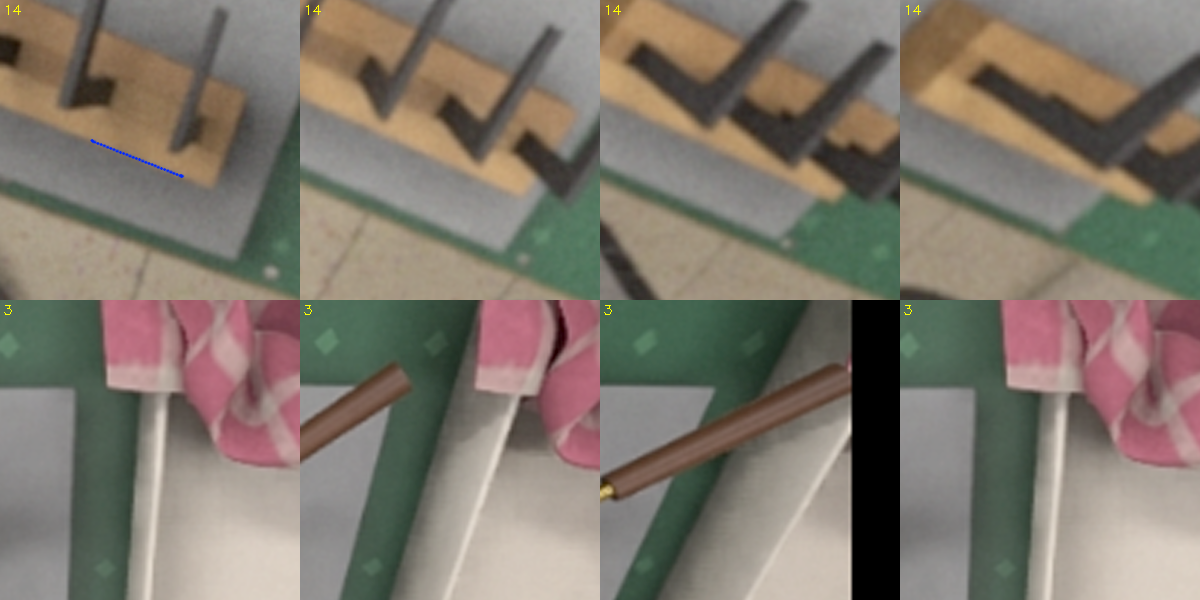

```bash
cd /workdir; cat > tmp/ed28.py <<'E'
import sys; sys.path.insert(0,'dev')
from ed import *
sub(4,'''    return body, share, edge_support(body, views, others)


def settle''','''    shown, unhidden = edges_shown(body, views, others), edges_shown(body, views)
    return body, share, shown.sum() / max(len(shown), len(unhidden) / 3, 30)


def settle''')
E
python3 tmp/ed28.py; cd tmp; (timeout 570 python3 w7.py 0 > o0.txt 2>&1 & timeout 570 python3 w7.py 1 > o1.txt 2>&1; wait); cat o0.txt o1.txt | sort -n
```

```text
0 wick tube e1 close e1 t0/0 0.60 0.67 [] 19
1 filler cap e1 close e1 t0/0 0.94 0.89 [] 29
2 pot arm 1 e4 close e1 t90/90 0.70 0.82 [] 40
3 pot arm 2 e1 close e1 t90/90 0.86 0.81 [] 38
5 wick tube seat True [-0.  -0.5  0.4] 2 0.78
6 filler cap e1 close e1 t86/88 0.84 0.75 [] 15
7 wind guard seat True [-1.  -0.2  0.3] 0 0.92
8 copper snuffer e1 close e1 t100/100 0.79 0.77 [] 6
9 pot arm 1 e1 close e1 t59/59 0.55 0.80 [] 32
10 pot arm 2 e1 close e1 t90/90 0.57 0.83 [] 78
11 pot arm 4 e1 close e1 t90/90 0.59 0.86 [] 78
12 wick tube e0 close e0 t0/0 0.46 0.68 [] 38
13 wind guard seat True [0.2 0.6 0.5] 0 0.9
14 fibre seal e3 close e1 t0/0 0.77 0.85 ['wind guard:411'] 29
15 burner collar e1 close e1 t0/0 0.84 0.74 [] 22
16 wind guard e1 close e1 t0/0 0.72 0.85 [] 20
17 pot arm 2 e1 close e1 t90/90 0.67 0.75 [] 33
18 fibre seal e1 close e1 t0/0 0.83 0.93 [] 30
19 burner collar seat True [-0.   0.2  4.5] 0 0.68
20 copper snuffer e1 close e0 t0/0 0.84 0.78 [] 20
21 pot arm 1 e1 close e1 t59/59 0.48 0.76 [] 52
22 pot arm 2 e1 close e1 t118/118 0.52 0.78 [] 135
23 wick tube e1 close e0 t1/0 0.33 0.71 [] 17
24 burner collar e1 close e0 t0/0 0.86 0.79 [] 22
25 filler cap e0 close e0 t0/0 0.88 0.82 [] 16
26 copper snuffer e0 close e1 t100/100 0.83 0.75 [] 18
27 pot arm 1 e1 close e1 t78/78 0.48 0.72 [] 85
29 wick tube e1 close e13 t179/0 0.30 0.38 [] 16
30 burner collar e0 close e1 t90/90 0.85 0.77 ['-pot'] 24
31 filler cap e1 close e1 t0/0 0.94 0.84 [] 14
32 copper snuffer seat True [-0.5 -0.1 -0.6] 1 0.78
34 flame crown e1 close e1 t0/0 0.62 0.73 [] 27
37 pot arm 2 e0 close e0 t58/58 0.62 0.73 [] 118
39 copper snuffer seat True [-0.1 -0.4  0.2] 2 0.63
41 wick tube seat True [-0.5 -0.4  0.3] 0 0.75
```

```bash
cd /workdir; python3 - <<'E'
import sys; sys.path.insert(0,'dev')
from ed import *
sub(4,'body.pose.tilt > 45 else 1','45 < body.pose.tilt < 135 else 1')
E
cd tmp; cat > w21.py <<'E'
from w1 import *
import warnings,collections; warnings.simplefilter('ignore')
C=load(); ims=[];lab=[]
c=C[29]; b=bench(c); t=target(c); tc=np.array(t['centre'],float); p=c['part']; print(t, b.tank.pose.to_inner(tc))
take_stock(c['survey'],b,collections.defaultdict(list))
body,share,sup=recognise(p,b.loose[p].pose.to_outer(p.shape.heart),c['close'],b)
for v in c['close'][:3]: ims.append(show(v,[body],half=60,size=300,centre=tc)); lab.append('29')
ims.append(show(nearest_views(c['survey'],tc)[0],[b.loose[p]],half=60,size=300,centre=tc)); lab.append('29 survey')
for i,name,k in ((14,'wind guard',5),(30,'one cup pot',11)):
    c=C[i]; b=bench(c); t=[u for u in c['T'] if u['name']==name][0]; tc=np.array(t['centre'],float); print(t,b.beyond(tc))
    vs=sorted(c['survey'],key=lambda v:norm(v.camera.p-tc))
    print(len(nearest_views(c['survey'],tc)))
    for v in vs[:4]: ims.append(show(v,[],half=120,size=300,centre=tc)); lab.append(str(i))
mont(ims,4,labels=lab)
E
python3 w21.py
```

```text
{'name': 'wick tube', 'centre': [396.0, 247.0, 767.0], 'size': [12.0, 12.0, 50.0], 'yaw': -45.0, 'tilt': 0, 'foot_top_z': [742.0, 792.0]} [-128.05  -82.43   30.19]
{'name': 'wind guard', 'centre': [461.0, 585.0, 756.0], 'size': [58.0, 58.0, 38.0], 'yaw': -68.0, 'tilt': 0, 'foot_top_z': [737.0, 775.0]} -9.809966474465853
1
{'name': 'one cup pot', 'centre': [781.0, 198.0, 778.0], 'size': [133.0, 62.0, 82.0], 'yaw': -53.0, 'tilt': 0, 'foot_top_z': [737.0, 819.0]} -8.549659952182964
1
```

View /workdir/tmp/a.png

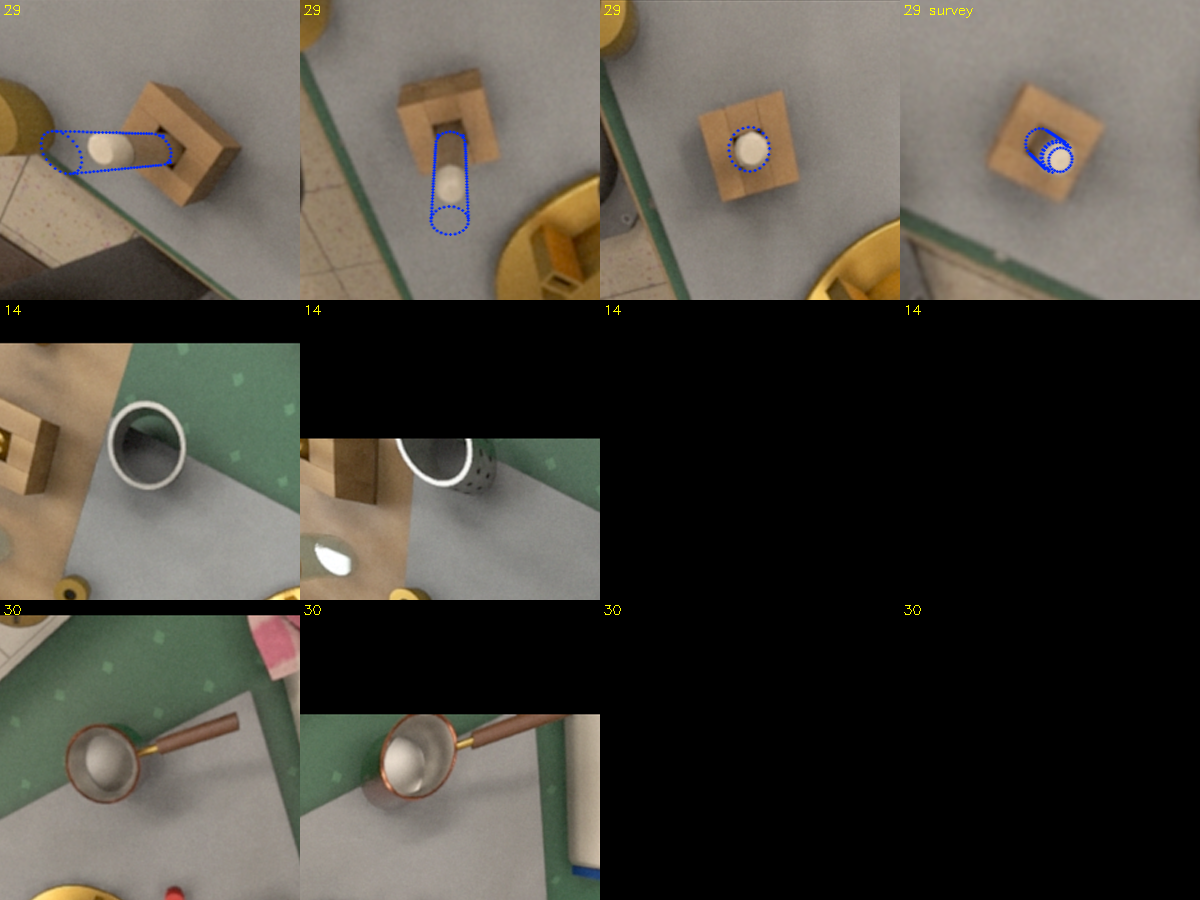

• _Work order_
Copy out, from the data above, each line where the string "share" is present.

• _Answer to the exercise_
sub(4,'''    return body, share, edge_support(body, views, others)
    return body, share, shown.sum() / max(len(shown), len(unhidden) / 3, 30)
body,share,sup=recognise(p,b.loose[p].pose.to_outer(p.shape.heart),c['close'],b)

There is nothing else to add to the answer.